What’s New is Old in Barolo
May 13, 2020
Italy, Wineries, Wines
Back in the late 1980s, you literally had to give Barolo away. Some will find that hard to believe. But just ask anyone who was working in wine sales in Italy at the time.
“For every 10 cases of Dolcetto a restaurateur bought,” the older timers remember (not so fondly), “they received a free case of Barolo as a thank you.”
Barolo, Barbaresco, and Nebbiolo were greatly appreciated locally in Piedmont. But they were still considered esoteric wines in markets like Milan and Rome where Super Tuscans had firmly planted themselves as Italy’s best wines. In the U.S., people were just beginning to drink Brunello. And no one had ever even heard of Barolo.
But that all began to change in the early 1990s when a wave of American importers began to arrive. One in particular had a vision for the future. His thinking was simple: If Barolo producers began to make wines that were more “American” in style, in other words, more approachable and with “bigger” fruit flavors and hints of new oak, they would sell more wine in the U.S. where interest in fine wine was ramping up. Fine wines from France and Napa Valley were already becoming prohibitively expensive for American wines collectors. Italian wine was the sweet spot, he thought. And he was right. As Langa winemaker began to use more new barriques and employ more advanced technology in their cellars (like roto-fermenters, spinning cones, and reverse osmosis), they “beefed” up their wines with more extraction, more concentration, more oakiness, and more alcohol — the way Americans liked their own wines.
The new wave of Nebbiolo swiftly transformed the fine wine landscape in the U.S. And by the end of the decade, the new “modern” Barolo was firmly established as one of the most in-demand wines in the world.
But then came the financial crisis at the end of the 2000s, putting the brakes on Barolo’s steady climb in terms of sales and visibility. In Italy, young people were especially affected by the belt-tightening fallout. Many laid-off 20-something winery workers went back to work on their family farms, including grape growers. And many new college graduates, unable to find work in their desired fields, also returned home to the family farm.

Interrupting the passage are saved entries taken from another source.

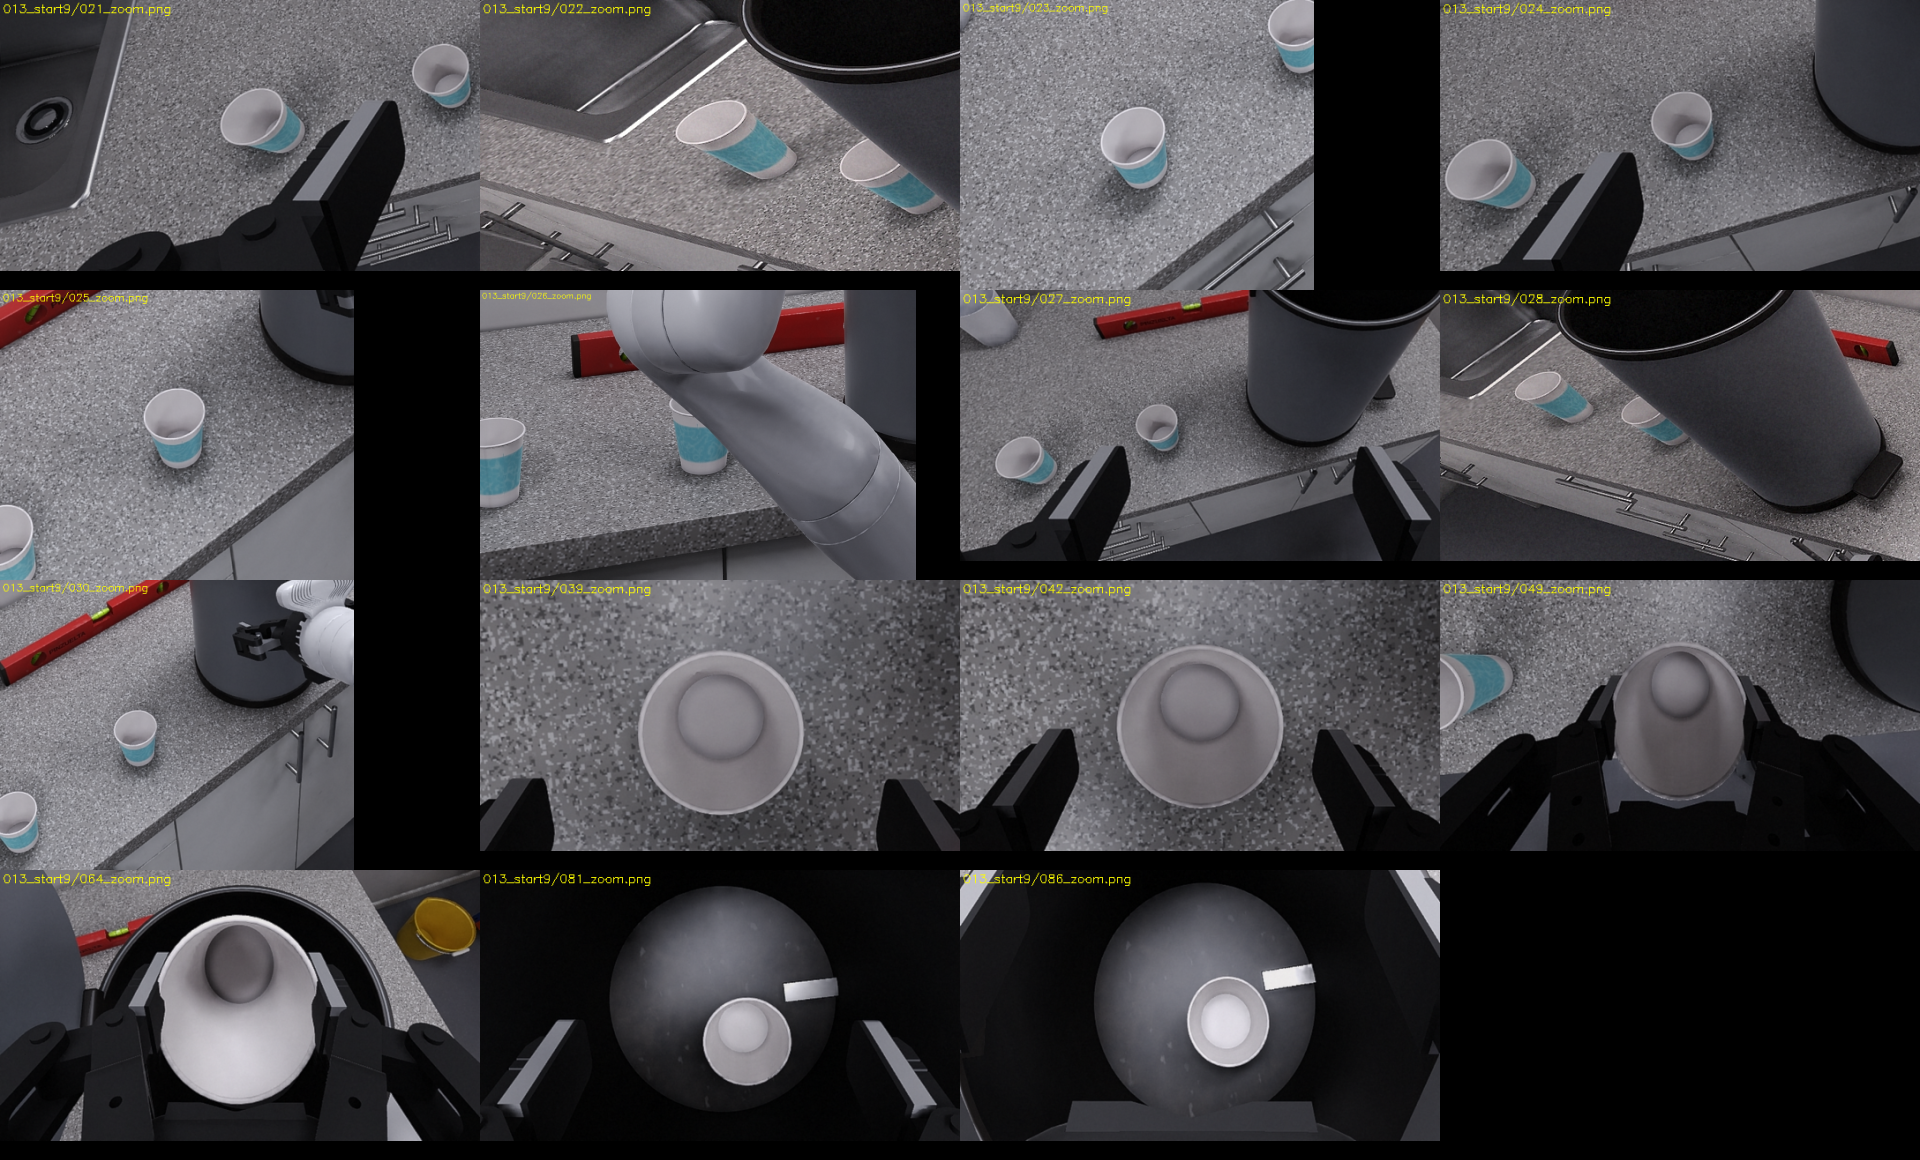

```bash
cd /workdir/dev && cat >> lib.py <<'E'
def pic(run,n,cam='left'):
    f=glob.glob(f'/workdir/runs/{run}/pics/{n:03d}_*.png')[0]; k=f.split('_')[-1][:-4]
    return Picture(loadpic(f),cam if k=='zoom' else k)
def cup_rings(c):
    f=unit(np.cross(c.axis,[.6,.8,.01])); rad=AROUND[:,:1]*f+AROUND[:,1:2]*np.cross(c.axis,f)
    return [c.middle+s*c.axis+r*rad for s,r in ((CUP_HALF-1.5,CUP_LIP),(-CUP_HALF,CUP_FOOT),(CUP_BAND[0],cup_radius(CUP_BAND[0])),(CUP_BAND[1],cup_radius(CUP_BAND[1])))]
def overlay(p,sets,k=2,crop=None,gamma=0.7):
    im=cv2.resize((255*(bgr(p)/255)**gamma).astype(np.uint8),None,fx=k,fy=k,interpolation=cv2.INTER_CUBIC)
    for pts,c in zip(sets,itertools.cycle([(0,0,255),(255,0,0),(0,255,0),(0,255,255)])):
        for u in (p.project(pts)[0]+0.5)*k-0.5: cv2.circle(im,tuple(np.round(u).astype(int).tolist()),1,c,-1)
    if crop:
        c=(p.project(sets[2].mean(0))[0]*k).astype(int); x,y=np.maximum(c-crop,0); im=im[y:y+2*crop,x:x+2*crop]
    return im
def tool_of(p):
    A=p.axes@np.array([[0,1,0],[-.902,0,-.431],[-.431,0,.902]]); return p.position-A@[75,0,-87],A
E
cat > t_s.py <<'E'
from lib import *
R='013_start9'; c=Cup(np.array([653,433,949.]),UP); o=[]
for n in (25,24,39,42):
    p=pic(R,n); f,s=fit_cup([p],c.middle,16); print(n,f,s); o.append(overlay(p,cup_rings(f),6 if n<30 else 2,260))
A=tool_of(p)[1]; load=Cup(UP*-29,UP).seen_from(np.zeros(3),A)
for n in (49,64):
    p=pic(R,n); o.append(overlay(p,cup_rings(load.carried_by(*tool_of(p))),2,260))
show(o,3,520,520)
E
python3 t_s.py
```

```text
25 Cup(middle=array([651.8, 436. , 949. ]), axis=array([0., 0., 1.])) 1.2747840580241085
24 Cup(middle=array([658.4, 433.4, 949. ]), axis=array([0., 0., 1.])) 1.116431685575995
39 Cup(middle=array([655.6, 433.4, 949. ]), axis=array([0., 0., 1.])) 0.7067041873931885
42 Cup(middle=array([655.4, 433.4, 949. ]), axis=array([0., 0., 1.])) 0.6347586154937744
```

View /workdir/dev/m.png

Wine sales were flagging in the U.S. at this point. And most of the young people who decided to take up grape-farming and winemaking wanted to make wines that were more reflective of place, of tradition, of terroir.
By the time a winemaker like Andrea Farinetti finished enology school and was tasked with managing his father’s Borgogno estate, one of Barolo’s historic wineries, in the late 2000s, he decided to “get back to the roots” of traditional Barolo production.
During our Instagram live story with him the other day when we asked him “what’s new” at Borgogno, he didn’t miss a beat before responding, “everything that’s new is old”.
He stopped fermenting in stainless steel, for example, and using the old-style cement tanks for fermentation. And he’s reintroduced classic submerged cap vinification with extended maceration times among many other techniques that were widely used in the time before modernity arrived in Langa.
The resulting wines remind locals of the way they were before the big shift toward the modern in the 1980s. And they’ve also found a robust following in the U.S. where younger wine lovers are coming of age. Their interest in authenticity and tradition have helped to make the new “new wave” of Barolo, like the wines that Andrea makes, an unbridled success.